The difference is speed. A junior developer would take a week to migrate 155 files, and the mistakes would be spread across days of PRs. Claude Code does it in an hour, and all the mistakes happen at once. You get the output of a week compressed into a session, including all the bugs that week would have contained.
This means the human's role shifts. You are not writing the code anymore — you are reviewing it at 10x speed. The skills that matter are:
- Verification instincts — "build after every change" is the #1 habit. If you build after each AI action, you catch errors in seconds instead of debugging them in compound later.
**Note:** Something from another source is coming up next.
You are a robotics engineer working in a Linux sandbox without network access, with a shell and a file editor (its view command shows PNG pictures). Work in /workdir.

- System thinking — "what else does this affect?" The AI thinks locally. You need to think about the system: other applications that read this data, other pages that display this information, other pipelines that depend on this build.
- Screenshot debugging — showing the AI what the user actually sees is 10x more effective than describing the problem. A screenshot of loginwindow at the top of the dashboard communicated the problem instantly.
- Explicit checklists — tell the AI to check CI status before tagging. Tell it to verify every link in a README. Tell it to build after each agent finishes. These are things experienced developers do automatically. AI needs to be told.
The best AI-assisted development workflow is not "tell the AI what to do and trust the result." It is "tell the AI what to do, verify the result, show it what is wrong, and iterate." The AI is fast. You are correct. Together, you ship things that neither could do alone.